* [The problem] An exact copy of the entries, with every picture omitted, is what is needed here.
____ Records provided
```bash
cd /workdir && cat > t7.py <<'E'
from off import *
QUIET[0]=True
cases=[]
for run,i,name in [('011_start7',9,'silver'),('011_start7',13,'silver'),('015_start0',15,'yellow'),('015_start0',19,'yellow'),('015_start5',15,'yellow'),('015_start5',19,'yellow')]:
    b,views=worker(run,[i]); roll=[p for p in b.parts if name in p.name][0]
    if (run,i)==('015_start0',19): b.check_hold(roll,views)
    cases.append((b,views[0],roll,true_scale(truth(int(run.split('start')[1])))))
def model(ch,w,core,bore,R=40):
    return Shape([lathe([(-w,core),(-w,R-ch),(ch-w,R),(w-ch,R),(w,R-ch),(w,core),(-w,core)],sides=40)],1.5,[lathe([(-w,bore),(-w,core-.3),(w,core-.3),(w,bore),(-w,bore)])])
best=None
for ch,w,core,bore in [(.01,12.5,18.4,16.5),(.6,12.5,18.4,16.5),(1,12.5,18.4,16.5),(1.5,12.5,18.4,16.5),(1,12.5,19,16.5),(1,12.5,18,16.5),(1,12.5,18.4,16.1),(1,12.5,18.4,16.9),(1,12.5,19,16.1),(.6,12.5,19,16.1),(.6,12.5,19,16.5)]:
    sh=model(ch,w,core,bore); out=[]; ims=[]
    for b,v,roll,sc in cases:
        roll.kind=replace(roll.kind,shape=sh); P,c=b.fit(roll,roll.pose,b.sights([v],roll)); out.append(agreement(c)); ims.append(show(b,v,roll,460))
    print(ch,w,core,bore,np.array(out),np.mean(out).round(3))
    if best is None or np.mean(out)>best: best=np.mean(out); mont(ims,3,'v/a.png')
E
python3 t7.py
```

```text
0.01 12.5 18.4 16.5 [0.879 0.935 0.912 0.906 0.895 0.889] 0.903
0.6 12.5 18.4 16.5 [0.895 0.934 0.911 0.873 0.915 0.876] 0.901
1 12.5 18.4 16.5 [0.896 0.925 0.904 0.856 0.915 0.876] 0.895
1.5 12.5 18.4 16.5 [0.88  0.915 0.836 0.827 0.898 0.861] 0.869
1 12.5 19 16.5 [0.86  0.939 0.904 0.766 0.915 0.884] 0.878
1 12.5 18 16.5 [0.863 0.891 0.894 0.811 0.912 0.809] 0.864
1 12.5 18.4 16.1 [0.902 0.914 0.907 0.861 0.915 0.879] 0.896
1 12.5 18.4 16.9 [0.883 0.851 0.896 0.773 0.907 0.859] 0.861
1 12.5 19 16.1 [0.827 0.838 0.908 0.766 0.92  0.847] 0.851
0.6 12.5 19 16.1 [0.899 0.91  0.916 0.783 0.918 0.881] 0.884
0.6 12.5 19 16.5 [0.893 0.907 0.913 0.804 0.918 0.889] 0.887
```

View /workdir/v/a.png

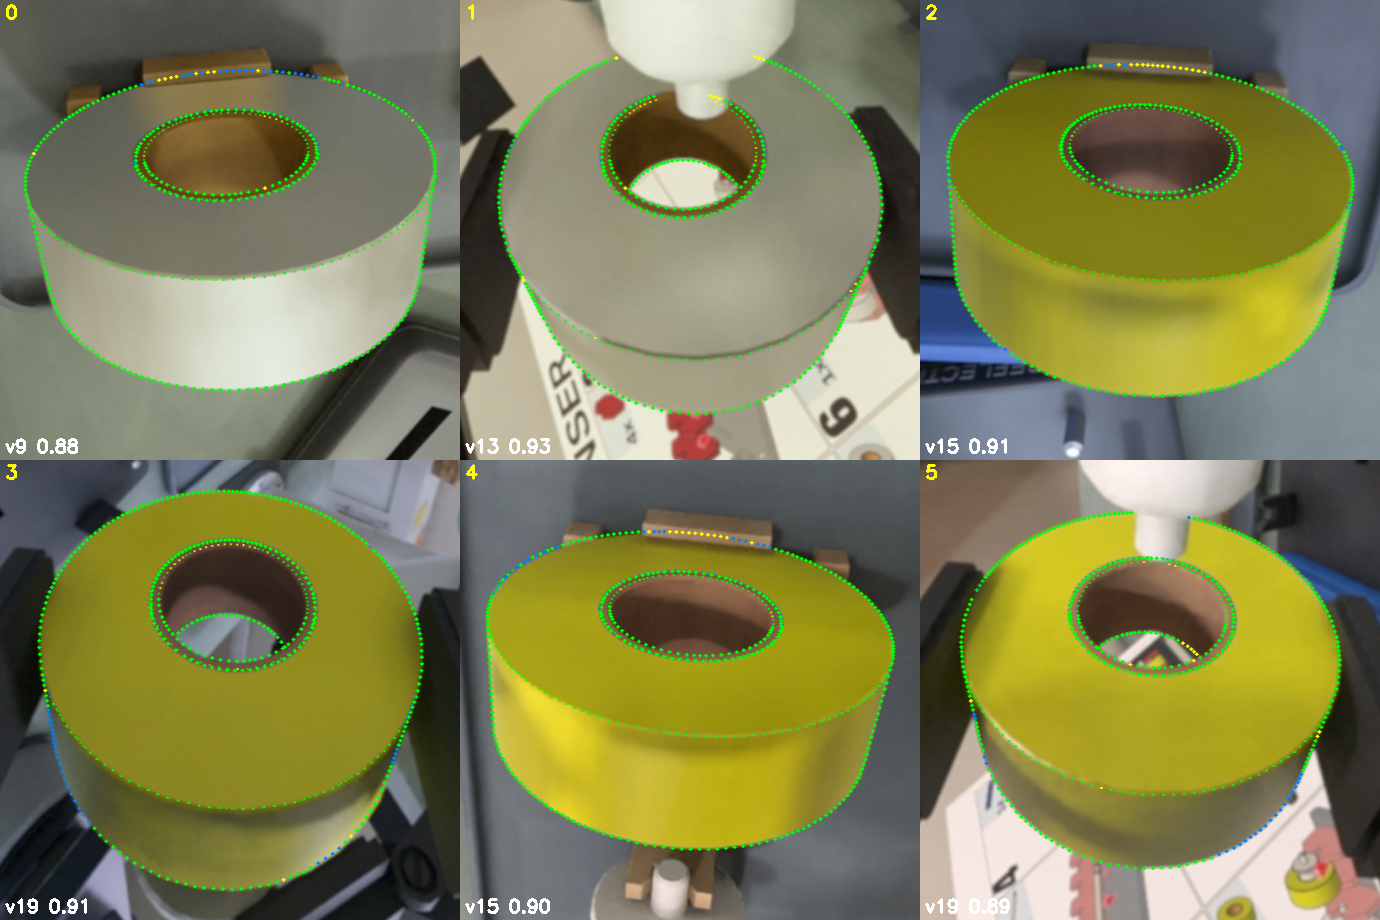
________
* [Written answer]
```bash
cd /workdir && cat > t7.py <<'E'
from off import *
QUIET[0]=True
cases=[]
for run,i,name in [('011_start7',9,'silver'),('011_start7',13,'silver'),('015_start0',15,'yellow'),('015_start0',19,'yellow'),('015_start5',15,'yellow'),('015_start5',19,'yellow')]:
    b,views=worker(run,[i]); roll=[p for p in b.parts if name in p.name][0]
    if (run,i)==('015_start0',19): b.check_hold(roll,views)
    cases.append((b,views[0],roll,true_scale(truth(int(run.split('start')[1])))))
def model(ch,w,core,bore,R=40):
    return Shape([lathe([(-w,core),(-w,R-ch),(ch-w,R),(w-ch,R),(w,R-ch),(w,core),(-w,core)],sides=40)],1.5,[lathe([(-w,bore),(-w,core-.3),(w,core-.3),(w,bore),(-w,bore)])])
best=None
for ch,w,core,bore in [(.01,12.5,18.4,16.5),(.6,12.5,18.4,16.5),(1,12.5,18.4,16.5),(1.5,12.5,18.4,16.5),(1,12.5,19,16.5),(1,12.5,18,16.5),(1,12.5,18.4,16.1),(1,12.5,18.4,16.9),(1,12.5,19,16.1),(.6,12.5,19,16.1),(.6,12.5,19,16.5)]:
    sh=model(ch,w,core,bore); out=[]; ims=[]
    for b,v,roll,sc in cases:
        roll.kind=replace(roll.kind,shape=sh); P,c=b.fit(roll,roll.pose,b.sights([v],roll)); out.append(agreement(c)); ims.append(show(b,v,roll,460))
    print(ch,w,core,bore,np.array(out),np.mean(out).round(3))
    if best is None or np.mean(out)>best: best=np.mean(out); mont(ims,3,'v/a.png')
E
python3 t7.py
```

```text
0.01 12.5 18.4 16.5 [0.879 0.935 0.912 0.906 0.895 0.889] 0.903
0.6 12.5 18.4 16.5 [0.895 0.934 0.911 0.873 0.915 0.876] 0.901
1 12.5 18.4 16.5 [0.896 0.925 0.904 0.856 0.915 0.876] 0.895
1.5 12.5 18.4 16.5 [0.88  0.915 0.836 0.827 0.898 0.861] 0.869
1 12.5 19 16.5 [0.86  0.939 0.904 0.766 0.915 0.884] 0.878
1 12.5 18 16.5 [0.863 0.891 0.894 0.811 0.912 0.809] 0.864
1 12.5 18.4 16.1 [0.902 0.914 0.907 0.861 0.915 0.879] 0.896
1 12.5 18.4 16.9 [0.883 0.851 0.896 0.773 0.907 0.859] 0.861
1 12.5 19 16.1 [0.827 0.838 0.908 0.766 0.92  0.847] 0.851
0.6 12.5 19 16.1 [0.899 0.91  0.916 0.783 0.918 0.881] 0.884
0.6 12.5 19 16.5 [0.893 0.907 0.913 0.804 0.918 0.889] 0.887
```

View /workdir/v/a.png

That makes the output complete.